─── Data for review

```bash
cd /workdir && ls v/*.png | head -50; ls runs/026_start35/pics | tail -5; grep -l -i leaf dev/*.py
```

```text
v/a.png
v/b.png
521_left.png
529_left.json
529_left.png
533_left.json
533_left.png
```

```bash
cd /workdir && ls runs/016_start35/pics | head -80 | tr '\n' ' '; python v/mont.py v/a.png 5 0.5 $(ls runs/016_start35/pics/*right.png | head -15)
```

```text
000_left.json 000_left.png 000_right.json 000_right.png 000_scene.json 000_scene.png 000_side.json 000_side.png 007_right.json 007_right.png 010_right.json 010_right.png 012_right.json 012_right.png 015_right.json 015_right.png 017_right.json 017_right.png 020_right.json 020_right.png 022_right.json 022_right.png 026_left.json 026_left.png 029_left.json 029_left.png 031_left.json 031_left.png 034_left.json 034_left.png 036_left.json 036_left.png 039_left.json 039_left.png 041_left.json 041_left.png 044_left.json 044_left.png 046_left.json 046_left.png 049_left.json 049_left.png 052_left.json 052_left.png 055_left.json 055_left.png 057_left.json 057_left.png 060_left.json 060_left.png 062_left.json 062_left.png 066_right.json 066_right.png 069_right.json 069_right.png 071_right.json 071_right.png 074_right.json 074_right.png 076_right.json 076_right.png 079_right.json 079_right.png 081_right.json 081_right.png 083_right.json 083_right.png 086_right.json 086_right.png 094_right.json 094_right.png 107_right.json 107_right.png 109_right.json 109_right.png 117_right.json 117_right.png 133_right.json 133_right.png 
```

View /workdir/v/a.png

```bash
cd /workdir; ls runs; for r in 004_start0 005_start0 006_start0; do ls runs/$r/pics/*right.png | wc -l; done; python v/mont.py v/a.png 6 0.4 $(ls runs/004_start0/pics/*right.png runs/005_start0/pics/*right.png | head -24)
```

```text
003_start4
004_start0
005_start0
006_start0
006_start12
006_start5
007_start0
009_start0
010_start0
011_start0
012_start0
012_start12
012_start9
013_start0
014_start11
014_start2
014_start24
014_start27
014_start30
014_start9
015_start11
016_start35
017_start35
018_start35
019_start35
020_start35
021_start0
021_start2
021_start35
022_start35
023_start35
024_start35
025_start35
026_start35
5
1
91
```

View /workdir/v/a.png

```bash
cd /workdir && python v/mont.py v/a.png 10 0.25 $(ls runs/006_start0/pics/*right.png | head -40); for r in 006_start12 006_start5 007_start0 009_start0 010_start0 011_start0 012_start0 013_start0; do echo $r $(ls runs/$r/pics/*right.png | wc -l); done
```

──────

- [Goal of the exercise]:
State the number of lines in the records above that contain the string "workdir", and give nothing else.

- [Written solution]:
6